Since giving up the Microsoft chairman job, Gates has become deeply involved with energy issues.

At the kickoff to the 2015 climate conference in Paris, he launched Breakthrough Energy Ventures, recruiting other billionaires for a fund to push clean-energy ideas out of the lab and into the marketplace. So far, this group, has invested more than $1 billion, according to Gates.

Gates is also the chairman of the board of Bellevue-based TerraPower, a nuclear reactor design company that is working to developing new technologies.

Gates cited several reasons for supporting I-1631.

Gates thinks that passing the measure would help Washington become a hub for work on clean energy and climate. Also, he wrote that the measure would help create a market signal to drive adoption of renewable-energy sources and it also would help to keep two sources of what he termed "clean energy" -- hydroelectricity and nuclear power -- competitive.

Gates is diving into an initiative fight that is expected to be the most costly in state history.

Currently, the Washington State Public Disclosure Commission lists more than $8.3 million in contributions to the campaign seeking to pass the carbon fee. They include $1 million from the Nature Conservancy, $900,000 from the League of Conservation Voters and $500,000 from Craig McKibben, who founded a Seattle-based software company. Former New York Mayor Michael Bloomberg also has pledged a $1 million to the campaign.

Backers of the ballot measure are being outspent by opponents, who have received more than $22 million in contributions

Opponents have not derided the concept of putting a price on carbon pollution, but the have said the measure is flawed.

They argue it offers too many exemptions for big polluters and would unfairly burden consumers and state businesses with a fee that would rise each year on fossil fuels that power cars and trucks and heat homes.

The report released Tuesday by the No on 1631 coalition was conducted by six NERA researchers who have not taken a position on the ballot measure.

Their study determined what the authors call the  "net (financial) impact" on households. This includes  the direct expenses of higher fossil-fuel prices but also what the authors said were other costs  resulting  from passage of the measure. They concluded that, in 2020, the average Washington household would shoulder more  than $36 a month in additional expenses, and those household costs would rise each year after that.

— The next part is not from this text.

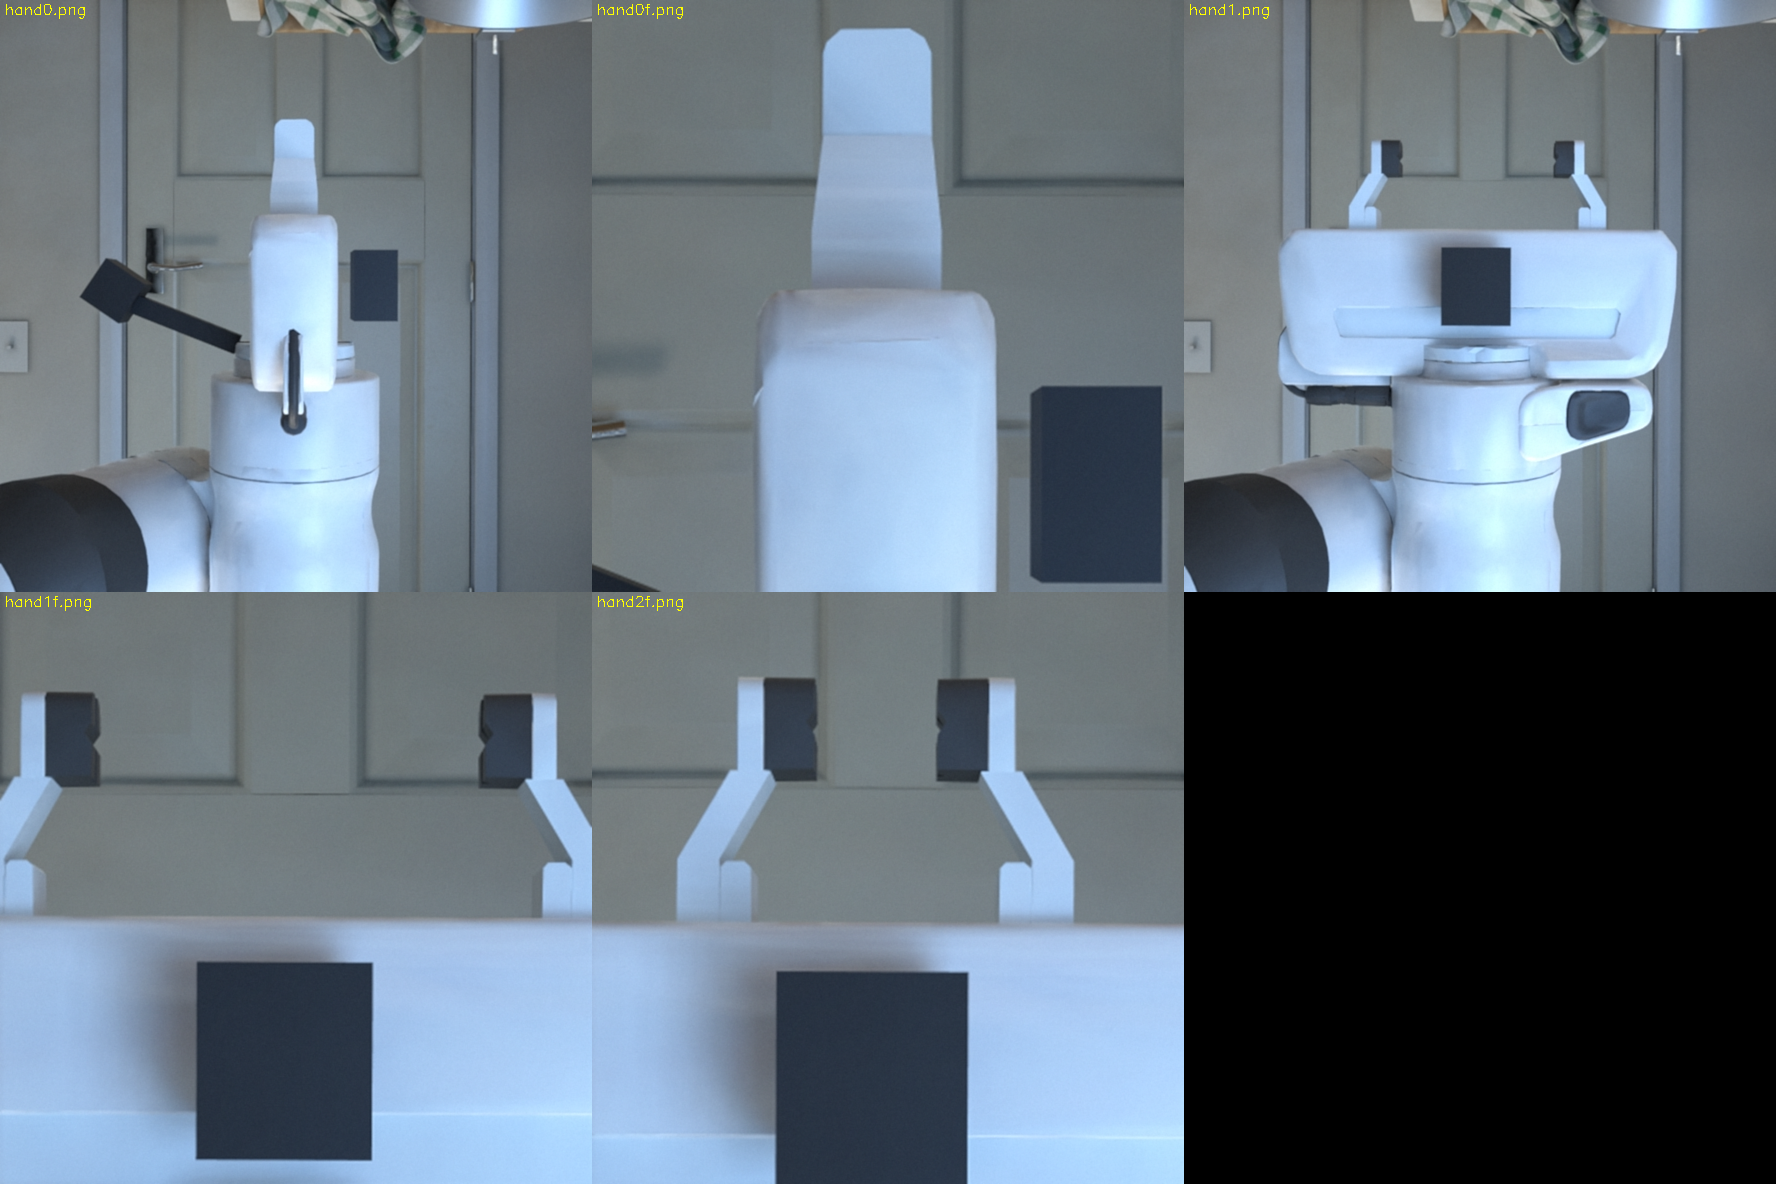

That figure is disputed by initiative proponents, who cite an analysis by the Washington State Budget & Policy Center, a backer of the ballot measure, which put the put the direct added energy costs in 2020 at $13 monthly per household.

The NERA report  also challenges the proponents claims about the scope of  of greenhouse gas emissions that would be achieved by the measure.

The NERA researchers forecast that state greenhouse gas emissions would decline between 2020 and 2035 by 12 million metric tons. Their report found that  7.2 million metric tons of that reduction would result from the carbon fee, and the rest would have happened even without the measure.

Proponents dispute that conclusion. They say the measure is designed to reduce state carbon emissions by more 27.8 million metric tons by 2035, and will accomplish that goal, according to Nick Abraham, a spokesman for the Yes on 1631 campaign.